The director of public prosecutions (DPP), Keir Starmer, is
considering whether to grant
a petition to try McKinnon in the UK on the grounds that he has
already admitted breaching the Computer Misuse Act.
For a delighted McKinnon, this is the first good news in almost
four years of fighting his extradition. He exhausted all normal
channels, including the Law Lords and the European Court of Human
Rights, all of which had upheld the Home Secretary's decision.
In a statement, McKinnon's lawyer, Karen Todner, said, "No UK
court has yet considered the impact on Gary of extradition in light
of his medical condition. Gary's family and supporters believed
this was unjust and are grateful that the High Court concurs."

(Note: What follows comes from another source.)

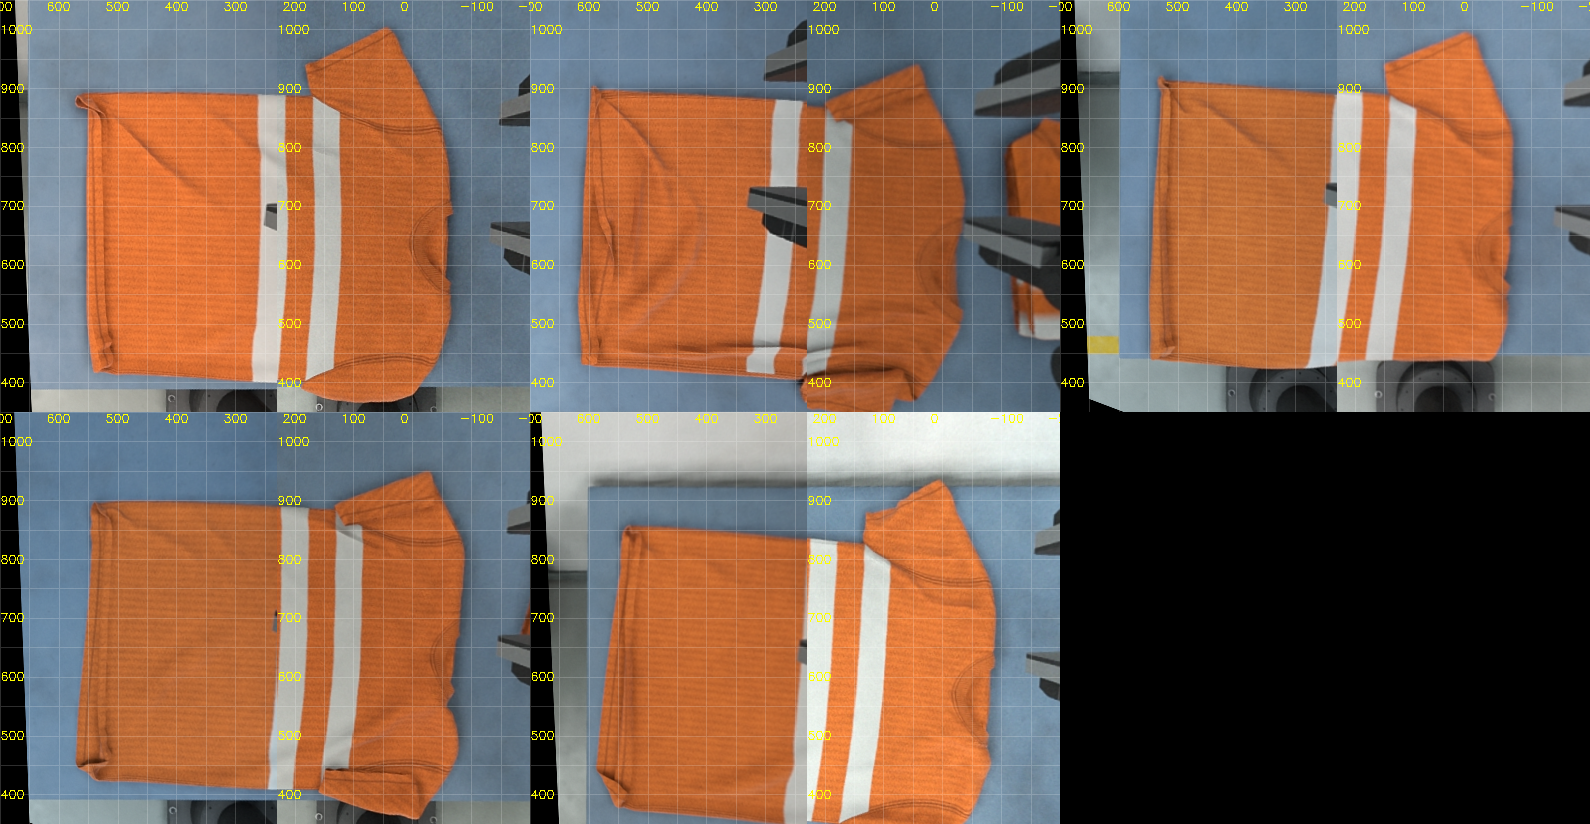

She regretted that the Home Office had not confirmed whether, if
McKinnon was extradited, it would ask the US to repatriate him
following his trial, as happened with the
Natwest
Three. These were three British bankers who pleaded guilty in
the US for defrauding Natwest in an Enron-related transaction, even
though the DPP declined to prosecute them in the UK.
Janis Sharp, McKinnon's mother, said in a statement, "We are
overjoyed that the British courts have shown sense and compassion
by allowing this judicial review. We also have high hopes for a
just outcome of the decision to be made by Keir Starmer."
She added, "Perhaps now that Obama is in power in America, our
world might really become a more compassionate place where
consideration, a sense of perspective and individuals' human rights
are brought to the fore."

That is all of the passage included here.